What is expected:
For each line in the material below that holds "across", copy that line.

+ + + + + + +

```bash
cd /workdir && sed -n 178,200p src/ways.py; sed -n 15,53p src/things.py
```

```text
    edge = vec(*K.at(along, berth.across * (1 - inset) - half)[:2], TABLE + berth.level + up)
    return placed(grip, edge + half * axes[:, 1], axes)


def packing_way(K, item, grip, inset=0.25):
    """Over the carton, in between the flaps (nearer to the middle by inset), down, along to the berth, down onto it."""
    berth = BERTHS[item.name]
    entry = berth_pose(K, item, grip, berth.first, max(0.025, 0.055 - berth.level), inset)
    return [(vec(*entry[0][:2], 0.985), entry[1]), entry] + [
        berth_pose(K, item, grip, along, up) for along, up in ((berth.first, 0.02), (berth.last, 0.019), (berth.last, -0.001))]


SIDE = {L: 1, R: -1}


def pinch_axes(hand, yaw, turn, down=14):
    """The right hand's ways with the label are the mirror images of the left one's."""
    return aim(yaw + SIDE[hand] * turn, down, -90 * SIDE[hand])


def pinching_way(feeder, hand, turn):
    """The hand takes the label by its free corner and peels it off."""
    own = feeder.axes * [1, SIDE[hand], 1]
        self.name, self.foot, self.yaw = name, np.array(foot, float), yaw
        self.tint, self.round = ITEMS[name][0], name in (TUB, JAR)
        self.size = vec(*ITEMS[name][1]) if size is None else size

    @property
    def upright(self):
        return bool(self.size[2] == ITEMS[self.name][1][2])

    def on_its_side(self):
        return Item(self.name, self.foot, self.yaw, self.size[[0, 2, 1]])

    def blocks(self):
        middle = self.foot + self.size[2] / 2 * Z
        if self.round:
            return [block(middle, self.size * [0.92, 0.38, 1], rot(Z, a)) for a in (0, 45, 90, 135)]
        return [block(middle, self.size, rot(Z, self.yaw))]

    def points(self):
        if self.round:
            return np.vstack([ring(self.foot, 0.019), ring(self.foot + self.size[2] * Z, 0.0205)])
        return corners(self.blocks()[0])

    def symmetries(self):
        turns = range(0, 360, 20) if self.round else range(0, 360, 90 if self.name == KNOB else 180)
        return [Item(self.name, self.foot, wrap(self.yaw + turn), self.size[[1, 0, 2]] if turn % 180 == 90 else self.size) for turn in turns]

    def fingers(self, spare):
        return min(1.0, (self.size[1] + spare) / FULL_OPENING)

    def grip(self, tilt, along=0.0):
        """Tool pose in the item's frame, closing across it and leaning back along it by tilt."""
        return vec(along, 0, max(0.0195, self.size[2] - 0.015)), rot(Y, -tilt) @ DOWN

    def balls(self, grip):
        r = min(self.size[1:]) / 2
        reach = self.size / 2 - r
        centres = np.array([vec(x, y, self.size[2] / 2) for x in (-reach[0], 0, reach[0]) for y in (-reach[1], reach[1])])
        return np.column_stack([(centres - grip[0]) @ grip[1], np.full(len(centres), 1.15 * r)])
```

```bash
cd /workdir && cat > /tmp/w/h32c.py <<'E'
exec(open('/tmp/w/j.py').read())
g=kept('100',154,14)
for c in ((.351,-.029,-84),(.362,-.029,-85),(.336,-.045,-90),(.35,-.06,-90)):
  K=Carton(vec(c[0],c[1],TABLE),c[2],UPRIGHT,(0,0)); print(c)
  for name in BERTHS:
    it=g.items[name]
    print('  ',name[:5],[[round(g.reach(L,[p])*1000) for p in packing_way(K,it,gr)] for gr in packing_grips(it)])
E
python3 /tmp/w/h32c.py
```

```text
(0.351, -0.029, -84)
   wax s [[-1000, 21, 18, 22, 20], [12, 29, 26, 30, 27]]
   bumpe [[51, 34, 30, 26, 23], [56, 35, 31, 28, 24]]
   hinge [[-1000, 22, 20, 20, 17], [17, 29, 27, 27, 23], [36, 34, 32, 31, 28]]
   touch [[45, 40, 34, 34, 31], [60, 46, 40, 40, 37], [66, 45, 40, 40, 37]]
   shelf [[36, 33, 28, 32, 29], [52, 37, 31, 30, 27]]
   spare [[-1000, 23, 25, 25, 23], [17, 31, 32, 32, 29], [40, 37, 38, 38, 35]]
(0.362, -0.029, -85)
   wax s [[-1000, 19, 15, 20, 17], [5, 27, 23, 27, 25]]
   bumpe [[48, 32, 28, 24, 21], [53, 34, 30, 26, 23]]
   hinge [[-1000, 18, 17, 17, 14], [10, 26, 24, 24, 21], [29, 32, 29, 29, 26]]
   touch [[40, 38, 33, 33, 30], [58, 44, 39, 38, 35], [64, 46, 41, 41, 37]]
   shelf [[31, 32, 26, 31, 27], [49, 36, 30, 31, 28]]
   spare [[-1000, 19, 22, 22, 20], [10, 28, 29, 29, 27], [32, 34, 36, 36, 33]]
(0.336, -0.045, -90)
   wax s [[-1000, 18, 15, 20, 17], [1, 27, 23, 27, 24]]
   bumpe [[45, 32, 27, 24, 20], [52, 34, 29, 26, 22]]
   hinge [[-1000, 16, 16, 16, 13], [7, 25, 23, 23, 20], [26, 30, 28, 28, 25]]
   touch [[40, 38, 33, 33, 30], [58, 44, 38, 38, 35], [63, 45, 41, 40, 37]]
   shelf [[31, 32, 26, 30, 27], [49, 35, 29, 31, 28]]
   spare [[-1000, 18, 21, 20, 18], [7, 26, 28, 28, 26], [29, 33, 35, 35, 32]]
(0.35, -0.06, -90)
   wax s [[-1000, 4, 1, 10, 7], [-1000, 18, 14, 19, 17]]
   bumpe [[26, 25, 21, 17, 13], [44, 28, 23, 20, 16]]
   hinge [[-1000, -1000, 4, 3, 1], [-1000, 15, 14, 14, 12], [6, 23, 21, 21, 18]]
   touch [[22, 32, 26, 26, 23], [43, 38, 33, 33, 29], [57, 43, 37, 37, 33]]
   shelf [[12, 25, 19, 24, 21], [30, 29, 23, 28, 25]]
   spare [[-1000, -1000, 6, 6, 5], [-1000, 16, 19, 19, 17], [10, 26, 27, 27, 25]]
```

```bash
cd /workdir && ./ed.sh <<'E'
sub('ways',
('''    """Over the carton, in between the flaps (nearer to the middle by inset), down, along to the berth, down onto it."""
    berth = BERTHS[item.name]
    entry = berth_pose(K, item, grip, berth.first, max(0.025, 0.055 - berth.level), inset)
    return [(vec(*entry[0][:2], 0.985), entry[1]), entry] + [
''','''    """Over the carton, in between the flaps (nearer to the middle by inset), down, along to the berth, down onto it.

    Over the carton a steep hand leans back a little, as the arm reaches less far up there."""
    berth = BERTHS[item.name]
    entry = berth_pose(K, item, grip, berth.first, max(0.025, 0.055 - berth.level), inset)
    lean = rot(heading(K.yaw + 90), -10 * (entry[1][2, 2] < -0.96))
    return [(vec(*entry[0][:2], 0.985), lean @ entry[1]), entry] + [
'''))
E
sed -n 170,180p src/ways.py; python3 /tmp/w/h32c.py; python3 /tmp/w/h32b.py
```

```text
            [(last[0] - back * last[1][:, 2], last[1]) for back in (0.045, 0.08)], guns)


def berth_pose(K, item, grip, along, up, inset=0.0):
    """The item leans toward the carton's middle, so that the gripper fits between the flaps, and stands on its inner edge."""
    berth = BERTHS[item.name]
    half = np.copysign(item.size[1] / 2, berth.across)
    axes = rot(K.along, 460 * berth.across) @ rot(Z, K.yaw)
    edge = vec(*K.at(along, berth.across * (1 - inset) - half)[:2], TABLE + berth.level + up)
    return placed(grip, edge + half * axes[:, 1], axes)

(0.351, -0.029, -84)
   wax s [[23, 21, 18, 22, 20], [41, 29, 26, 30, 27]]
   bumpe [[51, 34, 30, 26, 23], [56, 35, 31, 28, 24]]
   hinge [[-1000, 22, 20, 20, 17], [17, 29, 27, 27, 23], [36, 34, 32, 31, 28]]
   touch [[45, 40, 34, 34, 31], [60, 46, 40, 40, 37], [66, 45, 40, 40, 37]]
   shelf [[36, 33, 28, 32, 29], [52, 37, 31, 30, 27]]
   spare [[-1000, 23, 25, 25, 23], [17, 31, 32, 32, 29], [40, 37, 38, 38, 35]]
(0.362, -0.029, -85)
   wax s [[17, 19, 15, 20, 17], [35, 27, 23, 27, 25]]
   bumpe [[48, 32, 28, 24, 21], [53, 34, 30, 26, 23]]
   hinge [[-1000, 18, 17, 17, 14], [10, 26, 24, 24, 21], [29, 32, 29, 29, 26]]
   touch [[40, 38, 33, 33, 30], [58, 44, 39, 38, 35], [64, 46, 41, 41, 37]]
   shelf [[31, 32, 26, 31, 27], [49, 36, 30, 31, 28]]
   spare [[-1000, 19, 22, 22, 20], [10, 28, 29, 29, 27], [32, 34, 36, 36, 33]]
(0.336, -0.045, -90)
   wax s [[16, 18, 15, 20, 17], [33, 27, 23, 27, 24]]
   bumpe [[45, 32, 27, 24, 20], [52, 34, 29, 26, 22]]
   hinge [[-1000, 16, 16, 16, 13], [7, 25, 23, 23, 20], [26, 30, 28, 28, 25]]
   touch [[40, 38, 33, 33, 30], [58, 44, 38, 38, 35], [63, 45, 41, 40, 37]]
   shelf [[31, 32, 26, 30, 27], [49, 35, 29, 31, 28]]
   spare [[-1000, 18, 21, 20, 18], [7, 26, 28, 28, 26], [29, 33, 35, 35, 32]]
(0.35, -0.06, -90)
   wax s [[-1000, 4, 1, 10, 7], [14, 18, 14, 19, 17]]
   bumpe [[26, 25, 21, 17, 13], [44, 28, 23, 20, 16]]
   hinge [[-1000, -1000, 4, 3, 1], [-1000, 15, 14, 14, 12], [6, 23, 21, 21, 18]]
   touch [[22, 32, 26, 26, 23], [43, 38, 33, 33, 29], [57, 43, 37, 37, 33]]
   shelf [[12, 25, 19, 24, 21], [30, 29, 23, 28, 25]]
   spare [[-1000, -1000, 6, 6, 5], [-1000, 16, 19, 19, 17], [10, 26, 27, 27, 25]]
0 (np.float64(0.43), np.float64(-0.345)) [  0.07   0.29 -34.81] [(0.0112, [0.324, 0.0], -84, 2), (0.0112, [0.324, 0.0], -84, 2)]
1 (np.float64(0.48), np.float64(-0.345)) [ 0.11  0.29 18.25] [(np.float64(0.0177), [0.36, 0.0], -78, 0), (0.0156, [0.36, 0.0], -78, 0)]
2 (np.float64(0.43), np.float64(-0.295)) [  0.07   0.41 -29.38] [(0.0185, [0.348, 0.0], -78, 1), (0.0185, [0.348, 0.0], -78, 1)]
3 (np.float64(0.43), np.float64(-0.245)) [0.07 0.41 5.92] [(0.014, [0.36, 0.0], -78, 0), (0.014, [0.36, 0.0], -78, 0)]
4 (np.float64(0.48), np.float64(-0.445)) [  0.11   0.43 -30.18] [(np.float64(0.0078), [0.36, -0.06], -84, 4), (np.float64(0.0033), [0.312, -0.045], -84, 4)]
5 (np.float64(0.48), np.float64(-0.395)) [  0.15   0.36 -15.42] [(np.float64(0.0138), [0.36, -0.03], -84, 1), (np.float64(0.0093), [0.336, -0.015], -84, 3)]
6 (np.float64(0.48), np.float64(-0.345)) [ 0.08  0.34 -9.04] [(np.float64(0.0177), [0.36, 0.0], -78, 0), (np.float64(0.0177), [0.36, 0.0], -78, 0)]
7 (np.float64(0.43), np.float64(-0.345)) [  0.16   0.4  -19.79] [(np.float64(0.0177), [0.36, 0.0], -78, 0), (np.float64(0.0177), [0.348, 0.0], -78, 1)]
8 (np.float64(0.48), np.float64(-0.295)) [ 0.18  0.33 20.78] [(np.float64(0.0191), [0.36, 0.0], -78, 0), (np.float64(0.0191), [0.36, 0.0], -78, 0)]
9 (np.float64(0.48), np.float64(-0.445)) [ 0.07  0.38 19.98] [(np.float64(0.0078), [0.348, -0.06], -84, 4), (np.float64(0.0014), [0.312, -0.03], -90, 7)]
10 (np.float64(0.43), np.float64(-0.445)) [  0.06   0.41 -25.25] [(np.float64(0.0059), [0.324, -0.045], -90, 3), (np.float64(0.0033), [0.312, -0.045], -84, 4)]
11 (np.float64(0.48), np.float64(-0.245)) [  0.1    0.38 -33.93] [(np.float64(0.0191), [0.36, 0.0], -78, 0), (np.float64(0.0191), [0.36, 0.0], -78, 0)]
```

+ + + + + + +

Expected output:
    edge = vec(*K.at(along, berth.across * (1 - inset) - half)[:2], TABLE + berth.level + up)
        """Tool pose in the item's frame, closing across it and leaning back along it by tilt."""
    half = np.copysign(item.size[1] / 2, berth.across)
    axes = rot(K.along, 460 * berth.across) @ rot(Z, K.yaw)
    edge = vec(*K.at(along, berth.across * (1 - inset) - half)[:2], TABLE + berth.level + up)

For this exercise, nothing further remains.